The Octopus That Almost Ate Seattle

Dylan%20Mayer%20holding%20the%20giant%20Pacific%20octopus.jpg
Dylan Mayer holding the giant Pacific octopus

He lunged at the octopus, grabbing one of its eight arms.
It slipped slimily between his fingers, its suckers feeling and tasting his hand. He reached for it again, and again it retreated. Able to squeeze its body through a space as small as a lemon, the octopus was unlikely to succumb to his grip. He poked it with his finger and watched it turn brighter shades of red, until finally, it sprang forward and revealed itself to be a nine-foot wheel charging through the water.
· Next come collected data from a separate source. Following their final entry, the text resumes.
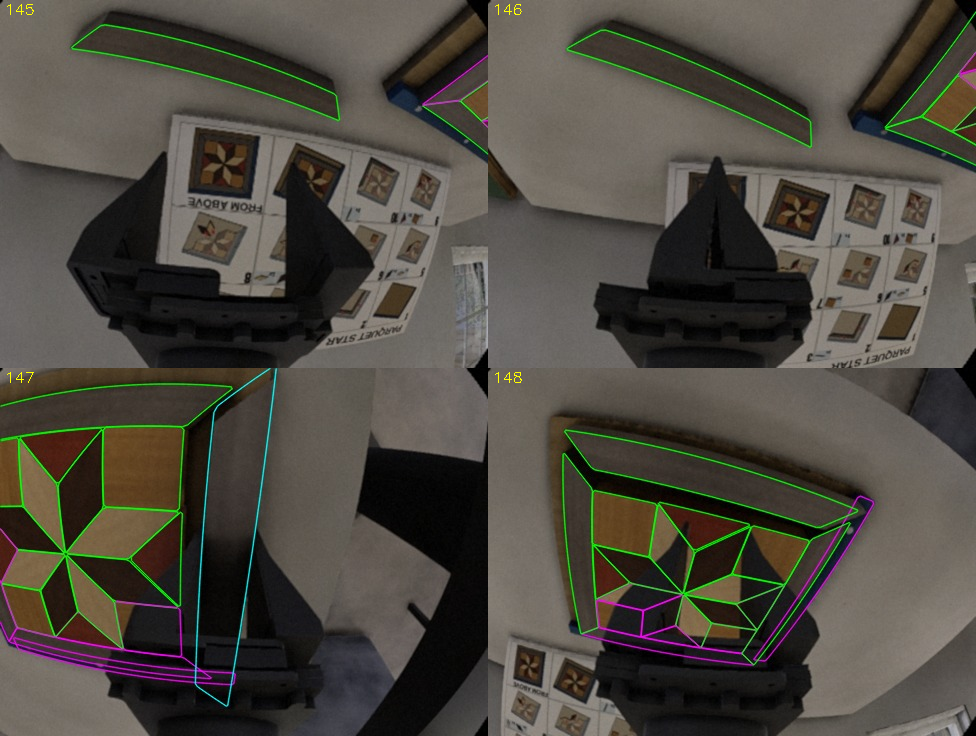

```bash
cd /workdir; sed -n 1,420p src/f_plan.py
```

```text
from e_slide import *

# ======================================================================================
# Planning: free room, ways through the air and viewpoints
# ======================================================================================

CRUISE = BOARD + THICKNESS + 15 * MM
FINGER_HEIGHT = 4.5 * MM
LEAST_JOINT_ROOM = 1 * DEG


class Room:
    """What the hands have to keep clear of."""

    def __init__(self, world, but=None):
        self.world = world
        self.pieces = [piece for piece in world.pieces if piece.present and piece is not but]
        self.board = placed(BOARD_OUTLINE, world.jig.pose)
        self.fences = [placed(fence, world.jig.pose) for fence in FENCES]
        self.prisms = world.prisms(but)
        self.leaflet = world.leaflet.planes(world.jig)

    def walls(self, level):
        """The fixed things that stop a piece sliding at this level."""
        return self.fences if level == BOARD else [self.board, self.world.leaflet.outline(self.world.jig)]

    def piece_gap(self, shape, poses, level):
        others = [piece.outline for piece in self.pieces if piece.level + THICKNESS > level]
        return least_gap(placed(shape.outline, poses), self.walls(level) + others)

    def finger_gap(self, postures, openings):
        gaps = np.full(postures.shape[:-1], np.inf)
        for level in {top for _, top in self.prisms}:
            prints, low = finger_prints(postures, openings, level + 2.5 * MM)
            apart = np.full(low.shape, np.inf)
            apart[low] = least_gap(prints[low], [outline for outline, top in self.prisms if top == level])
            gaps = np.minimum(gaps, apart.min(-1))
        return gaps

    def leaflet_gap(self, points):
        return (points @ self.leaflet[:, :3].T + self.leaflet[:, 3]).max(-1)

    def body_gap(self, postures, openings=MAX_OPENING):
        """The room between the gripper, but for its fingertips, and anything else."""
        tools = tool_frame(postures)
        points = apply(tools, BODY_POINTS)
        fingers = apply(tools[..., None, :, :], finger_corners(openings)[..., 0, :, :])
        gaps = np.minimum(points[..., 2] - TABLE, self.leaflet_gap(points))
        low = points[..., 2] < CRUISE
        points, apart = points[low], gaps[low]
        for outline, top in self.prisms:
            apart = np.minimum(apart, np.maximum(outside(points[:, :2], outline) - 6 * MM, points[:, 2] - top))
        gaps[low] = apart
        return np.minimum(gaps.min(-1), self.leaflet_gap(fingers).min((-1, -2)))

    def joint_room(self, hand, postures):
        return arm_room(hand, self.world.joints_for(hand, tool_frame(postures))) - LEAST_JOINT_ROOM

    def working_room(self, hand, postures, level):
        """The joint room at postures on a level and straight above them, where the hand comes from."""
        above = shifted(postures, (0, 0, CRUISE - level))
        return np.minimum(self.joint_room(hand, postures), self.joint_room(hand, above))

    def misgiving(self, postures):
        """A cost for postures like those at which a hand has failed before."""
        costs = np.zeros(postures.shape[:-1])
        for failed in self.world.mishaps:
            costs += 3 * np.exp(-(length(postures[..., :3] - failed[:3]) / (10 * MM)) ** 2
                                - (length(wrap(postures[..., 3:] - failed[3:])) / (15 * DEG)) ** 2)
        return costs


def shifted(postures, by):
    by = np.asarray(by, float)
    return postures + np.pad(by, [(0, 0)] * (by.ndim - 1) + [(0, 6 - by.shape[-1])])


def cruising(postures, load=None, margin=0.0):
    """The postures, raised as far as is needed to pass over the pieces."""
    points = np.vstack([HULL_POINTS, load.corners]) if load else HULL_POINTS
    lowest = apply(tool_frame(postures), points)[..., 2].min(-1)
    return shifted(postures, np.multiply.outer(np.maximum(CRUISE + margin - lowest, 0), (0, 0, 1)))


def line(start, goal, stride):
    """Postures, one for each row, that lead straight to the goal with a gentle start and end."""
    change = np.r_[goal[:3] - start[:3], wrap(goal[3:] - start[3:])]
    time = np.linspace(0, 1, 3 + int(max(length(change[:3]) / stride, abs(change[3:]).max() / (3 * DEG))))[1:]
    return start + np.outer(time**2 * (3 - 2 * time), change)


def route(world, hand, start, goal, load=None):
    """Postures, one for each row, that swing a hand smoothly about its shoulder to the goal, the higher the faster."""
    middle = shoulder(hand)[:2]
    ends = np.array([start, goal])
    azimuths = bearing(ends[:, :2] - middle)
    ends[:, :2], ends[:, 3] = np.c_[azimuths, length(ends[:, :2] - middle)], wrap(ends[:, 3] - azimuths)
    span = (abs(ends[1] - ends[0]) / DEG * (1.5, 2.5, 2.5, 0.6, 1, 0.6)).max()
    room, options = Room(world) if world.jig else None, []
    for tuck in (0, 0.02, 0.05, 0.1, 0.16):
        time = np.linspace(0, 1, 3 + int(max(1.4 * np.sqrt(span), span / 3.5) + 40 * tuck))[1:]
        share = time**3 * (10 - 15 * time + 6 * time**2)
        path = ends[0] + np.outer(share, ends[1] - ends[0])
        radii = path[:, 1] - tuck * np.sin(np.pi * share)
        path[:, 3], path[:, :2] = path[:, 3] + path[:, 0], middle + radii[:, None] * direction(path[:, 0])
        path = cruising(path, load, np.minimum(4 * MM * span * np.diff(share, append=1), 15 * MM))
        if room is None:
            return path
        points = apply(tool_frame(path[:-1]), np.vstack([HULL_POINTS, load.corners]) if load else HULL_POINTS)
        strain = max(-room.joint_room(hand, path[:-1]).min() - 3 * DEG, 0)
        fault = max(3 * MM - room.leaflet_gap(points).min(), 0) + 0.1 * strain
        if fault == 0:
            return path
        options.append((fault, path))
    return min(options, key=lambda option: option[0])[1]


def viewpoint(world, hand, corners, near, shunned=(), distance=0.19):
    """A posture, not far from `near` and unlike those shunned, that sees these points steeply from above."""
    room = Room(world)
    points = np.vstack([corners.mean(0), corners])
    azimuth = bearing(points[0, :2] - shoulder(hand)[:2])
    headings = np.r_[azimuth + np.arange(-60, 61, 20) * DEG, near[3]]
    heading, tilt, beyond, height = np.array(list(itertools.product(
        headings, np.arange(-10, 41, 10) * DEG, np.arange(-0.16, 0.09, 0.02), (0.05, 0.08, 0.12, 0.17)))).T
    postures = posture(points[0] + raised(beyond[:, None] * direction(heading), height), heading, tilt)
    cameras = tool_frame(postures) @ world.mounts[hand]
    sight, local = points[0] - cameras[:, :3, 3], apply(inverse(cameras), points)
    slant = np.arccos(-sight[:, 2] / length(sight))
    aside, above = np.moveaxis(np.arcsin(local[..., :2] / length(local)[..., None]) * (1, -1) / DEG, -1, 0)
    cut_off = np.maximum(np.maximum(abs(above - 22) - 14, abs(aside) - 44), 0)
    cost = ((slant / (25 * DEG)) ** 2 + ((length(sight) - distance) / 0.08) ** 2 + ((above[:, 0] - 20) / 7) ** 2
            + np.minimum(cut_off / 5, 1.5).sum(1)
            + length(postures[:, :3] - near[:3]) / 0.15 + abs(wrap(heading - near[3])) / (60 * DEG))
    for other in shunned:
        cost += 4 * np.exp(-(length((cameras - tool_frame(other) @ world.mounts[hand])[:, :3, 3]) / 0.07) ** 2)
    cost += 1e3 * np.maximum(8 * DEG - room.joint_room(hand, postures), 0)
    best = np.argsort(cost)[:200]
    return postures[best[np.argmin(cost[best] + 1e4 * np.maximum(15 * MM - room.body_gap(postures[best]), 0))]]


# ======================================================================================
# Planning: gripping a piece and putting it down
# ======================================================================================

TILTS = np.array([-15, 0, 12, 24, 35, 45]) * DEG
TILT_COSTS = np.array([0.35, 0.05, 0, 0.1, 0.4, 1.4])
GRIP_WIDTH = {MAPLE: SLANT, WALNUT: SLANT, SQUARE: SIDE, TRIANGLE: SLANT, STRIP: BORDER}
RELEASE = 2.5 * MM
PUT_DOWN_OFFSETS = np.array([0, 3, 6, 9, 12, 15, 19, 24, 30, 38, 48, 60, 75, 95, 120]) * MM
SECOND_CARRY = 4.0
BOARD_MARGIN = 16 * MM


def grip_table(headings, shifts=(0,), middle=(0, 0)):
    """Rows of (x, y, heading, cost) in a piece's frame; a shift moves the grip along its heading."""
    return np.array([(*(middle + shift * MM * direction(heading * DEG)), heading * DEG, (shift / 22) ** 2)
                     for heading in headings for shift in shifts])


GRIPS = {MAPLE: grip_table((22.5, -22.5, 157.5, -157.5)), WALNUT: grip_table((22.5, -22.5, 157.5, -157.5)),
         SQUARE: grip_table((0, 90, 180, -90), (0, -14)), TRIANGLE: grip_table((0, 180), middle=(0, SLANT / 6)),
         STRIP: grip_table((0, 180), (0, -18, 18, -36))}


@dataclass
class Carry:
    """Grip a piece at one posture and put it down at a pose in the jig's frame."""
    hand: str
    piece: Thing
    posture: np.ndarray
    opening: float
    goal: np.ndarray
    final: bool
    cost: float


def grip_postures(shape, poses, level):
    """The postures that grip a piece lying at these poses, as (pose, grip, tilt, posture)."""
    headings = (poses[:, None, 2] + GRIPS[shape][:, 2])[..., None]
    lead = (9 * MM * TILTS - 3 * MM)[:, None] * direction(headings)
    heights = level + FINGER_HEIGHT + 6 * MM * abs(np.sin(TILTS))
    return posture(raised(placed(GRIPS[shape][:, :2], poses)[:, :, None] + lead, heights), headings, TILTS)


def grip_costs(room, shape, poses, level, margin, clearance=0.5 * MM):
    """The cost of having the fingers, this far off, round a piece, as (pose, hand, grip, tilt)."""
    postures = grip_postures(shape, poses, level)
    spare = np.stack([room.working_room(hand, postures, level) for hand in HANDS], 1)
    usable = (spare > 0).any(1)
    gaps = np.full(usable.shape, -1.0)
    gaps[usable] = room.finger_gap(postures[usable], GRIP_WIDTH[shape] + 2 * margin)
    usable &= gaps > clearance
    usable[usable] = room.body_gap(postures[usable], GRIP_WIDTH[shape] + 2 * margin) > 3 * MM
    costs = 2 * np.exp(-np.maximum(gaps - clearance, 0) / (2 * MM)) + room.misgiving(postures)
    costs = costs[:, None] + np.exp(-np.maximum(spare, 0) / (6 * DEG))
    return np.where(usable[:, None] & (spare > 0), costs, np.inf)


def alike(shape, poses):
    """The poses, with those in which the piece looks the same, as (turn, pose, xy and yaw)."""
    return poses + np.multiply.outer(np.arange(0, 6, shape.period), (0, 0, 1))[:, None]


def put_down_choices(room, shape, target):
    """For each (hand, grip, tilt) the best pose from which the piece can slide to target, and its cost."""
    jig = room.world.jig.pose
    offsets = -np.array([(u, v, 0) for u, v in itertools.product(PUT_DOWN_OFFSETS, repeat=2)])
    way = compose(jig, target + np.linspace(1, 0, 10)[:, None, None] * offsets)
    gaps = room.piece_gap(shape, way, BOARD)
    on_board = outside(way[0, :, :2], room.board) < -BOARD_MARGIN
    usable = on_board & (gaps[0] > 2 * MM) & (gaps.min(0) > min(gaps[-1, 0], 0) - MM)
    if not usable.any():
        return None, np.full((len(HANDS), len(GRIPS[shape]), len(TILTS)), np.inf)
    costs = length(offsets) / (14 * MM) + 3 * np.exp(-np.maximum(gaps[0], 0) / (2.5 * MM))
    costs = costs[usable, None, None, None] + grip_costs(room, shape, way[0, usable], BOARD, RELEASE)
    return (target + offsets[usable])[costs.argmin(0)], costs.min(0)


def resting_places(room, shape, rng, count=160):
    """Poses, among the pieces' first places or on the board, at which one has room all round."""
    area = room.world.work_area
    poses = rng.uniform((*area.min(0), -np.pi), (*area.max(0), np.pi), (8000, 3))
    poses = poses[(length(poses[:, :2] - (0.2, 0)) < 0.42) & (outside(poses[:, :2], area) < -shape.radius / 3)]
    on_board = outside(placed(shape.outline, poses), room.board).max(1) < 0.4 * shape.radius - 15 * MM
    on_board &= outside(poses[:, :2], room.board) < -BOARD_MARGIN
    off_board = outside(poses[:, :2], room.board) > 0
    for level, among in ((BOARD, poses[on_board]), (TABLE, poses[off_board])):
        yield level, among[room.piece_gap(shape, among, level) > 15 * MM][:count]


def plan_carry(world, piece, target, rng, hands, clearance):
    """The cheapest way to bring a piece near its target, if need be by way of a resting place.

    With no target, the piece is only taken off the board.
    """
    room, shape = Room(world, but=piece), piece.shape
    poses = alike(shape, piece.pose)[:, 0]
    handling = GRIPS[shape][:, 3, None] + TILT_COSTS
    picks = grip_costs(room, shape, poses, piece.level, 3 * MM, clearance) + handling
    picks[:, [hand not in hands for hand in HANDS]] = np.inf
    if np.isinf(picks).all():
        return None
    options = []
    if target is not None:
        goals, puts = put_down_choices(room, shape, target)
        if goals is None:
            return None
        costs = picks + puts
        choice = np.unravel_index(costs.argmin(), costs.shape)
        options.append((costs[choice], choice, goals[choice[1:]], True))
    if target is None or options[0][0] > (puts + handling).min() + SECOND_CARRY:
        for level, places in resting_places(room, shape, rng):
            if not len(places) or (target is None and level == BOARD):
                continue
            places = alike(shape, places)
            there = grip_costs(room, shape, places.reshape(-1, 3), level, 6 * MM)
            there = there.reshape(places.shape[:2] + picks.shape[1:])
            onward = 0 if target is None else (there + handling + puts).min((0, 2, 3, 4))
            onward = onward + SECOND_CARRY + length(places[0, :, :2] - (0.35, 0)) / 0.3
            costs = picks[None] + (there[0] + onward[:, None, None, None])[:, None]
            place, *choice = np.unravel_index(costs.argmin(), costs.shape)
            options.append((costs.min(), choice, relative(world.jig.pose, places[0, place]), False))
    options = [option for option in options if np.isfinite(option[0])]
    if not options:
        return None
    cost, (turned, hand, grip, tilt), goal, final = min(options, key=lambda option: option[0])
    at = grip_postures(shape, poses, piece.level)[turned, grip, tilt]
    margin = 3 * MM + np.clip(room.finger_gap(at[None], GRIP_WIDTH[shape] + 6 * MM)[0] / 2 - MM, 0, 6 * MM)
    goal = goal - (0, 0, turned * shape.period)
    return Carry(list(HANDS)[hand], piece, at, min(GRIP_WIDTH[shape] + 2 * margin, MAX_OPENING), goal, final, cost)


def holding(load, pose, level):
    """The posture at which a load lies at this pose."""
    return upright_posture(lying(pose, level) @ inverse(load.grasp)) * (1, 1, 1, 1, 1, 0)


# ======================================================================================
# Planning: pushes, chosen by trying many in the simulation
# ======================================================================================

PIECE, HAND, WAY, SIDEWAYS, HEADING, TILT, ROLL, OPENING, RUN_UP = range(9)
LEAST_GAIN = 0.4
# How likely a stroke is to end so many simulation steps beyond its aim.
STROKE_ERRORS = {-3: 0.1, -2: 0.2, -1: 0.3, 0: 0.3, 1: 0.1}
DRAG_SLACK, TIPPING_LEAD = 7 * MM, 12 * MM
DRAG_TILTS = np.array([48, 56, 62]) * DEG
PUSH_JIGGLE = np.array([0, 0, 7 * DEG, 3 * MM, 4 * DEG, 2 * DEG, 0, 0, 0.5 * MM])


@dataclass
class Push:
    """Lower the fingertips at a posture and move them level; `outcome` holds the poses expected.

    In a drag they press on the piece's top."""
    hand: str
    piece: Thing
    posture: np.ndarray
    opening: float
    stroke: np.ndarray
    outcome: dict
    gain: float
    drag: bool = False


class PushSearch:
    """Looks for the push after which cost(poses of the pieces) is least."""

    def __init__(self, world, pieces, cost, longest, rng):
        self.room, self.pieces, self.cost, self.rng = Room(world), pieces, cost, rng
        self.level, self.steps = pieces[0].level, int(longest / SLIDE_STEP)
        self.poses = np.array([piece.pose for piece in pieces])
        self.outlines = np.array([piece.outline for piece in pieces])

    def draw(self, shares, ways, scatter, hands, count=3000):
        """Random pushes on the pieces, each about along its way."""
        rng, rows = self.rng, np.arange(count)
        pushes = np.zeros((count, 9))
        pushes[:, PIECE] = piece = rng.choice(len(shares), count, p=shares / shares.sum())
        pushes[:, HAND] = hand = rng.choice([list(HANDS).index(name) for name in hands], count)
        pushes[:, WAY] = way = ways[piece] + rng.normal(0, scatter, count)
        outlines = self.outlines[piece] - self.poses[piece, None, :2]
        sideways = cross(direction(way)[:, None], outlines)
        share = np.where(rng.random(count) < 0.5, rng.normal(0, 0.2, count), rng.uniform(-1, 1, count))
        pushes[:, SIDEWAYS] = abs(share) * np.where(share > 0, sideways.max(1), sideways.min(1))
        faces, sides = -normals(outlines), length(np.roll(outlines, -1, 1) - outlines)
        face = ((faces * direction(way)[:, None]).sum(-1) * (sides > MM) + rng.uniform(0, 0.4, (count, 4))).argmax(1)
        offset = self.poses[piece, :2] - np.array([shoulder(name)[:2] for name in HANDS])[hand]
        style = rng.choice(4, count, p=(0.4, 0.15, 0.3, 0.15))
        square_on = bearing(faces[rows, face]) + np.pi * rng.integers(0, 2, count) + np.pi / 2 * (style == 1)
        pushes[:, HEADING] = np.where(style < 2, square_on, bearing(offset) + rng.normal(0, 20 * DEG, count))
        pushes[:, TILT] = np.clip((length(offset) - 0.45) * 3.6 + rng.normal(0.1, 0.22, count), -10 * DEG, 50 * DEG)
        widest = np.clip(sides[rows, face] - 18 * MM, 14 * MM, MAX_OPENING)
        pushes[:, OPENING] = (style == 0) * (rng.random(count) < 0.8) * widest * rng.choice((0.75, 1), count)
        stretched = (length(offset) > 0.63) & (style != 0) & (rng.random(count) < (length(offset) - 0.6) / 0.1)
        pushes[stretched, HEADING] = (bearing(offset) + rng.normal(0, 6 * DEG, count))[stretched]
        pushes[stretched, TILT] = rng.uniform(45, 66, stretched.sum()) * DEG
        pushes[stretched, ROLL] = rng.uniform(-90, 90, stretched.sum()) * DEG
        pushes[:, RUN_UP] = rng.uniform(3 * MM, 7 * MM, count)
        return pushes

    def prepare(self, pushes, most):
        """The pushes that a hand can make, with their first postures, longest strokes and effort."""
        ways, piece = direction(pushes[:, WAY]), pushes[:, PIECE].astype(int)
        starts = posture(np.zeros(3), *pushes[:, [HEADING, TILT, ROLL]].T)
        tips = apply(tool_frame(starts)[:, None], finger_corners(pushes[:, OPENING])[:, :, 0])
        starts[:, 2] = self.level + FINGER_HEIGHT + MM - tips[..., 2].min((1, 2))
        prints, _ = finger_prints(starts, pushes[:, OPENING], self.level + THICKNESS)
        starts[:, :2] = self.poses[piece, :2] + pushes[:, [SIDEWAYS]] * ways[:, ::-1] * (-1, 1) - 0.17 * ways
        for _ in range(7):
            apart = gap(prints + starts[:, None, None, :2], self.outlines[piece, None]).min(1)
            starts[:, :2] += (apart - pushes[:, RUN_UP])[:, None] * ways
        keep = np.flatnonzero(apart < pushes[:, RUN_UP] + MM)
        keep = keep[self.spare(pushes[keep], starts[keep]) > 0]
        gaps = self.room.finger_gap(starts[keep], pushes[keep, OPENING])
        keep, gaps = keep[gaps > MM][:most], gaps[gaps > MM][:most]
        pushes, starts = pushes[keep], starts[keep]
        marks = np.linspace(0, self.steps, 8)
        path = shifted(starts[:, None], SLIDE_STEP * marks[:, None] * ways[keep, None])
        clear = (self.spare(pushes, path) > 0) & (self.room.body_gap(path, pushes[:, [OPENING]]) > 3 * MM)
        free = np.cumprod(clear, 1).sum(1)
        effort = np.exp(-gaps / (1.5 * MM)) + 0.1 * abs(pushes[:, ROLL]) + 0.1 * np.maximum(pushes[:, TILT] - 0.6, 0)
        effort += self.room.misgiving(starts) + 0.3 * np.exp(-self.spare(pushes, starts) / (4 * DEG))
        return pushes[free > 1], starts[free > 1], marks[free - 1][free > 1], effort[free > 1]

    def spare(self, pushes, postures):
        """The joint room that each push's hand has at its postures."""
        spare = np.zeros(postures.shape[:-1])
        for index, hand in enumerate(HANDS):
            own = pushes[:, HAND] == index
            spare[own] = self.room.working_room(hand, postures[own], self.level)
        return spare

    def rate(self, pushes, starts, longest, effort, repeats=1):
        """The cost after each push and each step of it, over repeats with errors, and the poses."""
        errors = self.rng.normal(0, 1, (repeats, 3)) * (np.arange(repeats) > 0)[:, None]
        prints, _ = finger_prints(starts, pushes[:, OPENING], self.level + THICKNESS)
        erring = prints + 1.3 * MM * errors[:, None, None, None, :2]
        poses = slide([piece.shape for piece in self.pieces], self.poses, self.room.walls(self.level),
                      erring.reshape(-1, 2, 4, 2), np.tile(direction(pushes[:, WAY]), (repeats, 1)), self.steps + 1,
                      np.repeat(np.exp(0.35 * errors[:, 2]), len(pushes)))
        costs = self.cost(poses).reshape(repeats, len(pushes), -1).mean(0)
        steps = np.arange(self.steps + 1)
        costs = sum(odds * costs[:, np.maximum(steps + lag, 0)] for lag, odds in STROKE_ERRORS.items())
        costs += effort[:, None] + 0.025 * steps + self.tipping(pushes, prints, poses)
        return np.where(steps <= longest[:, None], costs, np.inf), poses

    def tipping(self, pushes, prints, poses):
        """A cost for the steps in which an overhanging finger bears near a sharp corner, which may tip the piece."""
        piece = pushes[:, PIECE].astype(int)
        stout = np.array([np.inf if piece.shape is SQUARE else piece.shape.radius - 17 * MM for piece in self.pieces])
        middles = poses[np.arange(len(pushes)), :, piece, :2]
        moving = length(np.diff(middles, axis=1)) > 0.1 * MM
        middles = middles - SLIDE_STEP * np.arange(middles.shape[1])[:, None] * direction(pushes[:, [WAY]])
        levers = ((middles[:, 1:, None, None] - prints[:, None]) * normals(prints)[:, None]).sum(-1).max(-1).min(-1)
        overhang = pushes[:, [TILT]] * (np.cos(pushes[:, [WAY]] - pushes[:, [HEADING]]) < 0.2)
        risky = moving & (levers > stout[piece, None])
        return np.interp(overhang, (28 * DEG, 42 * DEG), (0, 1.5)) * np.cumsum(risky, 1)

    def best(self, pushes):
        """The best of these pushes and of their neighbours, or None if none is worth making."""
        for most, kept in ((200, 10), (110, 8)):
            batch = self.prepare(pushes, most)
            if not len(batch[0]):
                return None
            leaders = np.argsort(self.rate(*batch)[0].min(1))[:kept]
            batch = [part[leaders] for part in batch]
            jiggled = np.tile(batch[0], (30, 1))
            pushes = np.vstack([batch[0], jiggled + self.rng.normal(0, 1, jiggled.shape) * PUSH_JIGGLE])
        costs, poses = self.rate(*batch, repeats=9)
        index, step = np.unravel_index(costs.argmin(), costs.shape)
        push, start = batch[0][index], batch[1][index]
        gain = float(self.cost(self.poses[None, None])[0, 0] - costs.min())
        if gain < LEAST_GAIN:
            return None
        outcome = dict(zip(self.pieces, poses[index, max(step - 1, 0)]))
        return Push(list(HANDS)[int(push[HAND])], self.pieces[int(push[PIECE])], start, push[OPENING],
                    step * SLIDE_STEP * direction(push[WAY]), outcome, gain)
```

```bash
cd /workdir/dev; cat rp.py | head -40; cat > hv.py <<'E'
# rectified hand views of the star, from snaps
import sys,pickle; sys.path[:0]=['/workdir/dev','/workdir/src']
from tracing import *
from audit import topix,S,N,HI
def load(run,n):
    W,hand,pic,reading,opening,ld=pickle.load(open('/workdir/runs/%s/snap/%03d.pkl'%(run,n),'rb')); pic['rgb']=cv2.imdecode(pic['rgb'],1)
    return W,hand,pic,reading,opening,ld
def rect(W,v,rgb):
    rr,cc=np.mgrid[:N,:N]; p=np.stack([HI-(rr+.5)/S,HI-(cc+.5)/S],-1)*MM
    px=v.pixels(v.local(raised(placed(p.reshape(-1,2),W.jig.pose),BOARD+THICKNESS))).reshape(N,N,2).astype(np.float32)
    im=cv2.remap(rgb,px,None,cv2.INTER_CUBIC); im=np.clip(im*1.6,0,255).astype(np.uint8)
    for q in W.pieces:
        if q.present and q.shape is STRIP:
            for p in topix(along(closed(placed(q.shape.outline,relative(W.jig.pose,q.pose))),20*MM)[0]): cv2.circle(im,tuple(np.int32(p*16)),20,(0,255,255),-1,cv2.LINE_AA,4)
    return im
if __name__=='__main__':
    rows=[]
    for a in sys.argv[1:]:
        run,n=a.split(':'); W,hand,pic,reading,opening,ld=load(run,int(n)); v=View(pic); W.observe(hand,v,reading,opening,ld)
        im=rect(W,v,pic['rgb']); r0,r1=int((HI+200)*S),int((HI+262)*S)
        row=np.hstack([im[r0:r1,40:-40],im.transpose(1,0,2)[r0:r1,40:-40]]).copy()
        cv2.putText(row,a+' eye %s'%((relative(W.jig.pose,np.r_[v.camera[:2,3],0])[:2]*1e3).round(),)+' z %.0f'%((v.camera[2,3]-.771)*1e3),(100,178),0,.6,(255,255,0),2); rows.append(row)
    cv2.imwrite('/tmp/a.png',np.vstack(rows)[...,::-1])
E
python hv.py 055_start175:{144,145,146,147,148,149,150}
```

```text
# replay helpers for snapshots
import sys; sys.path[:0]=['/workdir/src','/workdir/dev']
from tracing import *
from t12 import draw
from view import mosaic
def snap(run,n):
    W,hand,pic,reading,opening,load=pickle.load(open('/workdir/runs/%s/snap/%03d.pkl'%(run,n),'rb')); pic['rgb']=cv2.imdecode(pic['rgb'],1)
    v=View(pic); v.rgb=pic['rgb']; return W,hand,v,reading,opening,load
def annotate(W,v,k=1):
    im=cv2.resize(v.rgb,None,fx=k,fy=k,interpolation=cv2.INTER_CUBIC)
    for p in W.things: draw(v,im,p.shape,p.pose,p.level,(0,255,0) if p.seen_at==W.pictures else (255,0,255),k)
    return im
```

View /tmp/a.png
The octopus grabbed Mayer where it could, encircling his thigh, spiraling his torso,
its some 1,600 suckers — varying in size from a peppercorn to a pepper mill — latching onto his wet suit and face. It pulled Mayer’s regulator out of his mouth. His adrenaline rising, he punched the creature, and began a wrestling match that would last 25 minutes. - - - NYTimes.com
HT Steve Sailer: iSteve

Posted by gerardvanderleun at October 17, 2013 10:42 PM. This is an entry on the sideblog of American Digest: Check it out.

Your Say

I've seen one of those in the Seattle Aquarium, they are scary huge. I wouldn't care to fight one of those monsters for 25 seconds let alone minutes.

Posted by: Christopher Taylor at October 17, 2013 5:06 PM

Back in Florida I used to keep salt water tanks as a hobby. On a local dive trip I found an abandoned crab pot with an octopus for a resident.

Brought it home and put it in a tank.

They are stupidly strong for their size - mine couldn't have weighed two pounds and I still had to replace the lid with a piece of 3/4" ply weighted down with cinder blocks.

They are incredible hunters, each morning something else was missing from the tank until nothing was left but live rock.

Their eye sight is impressive - they spend as much time watching you as you do them.

They are real particular about the tank furnishings, and will arrange them to their liking. Try to re-organize and they'll put it all right back where they want it.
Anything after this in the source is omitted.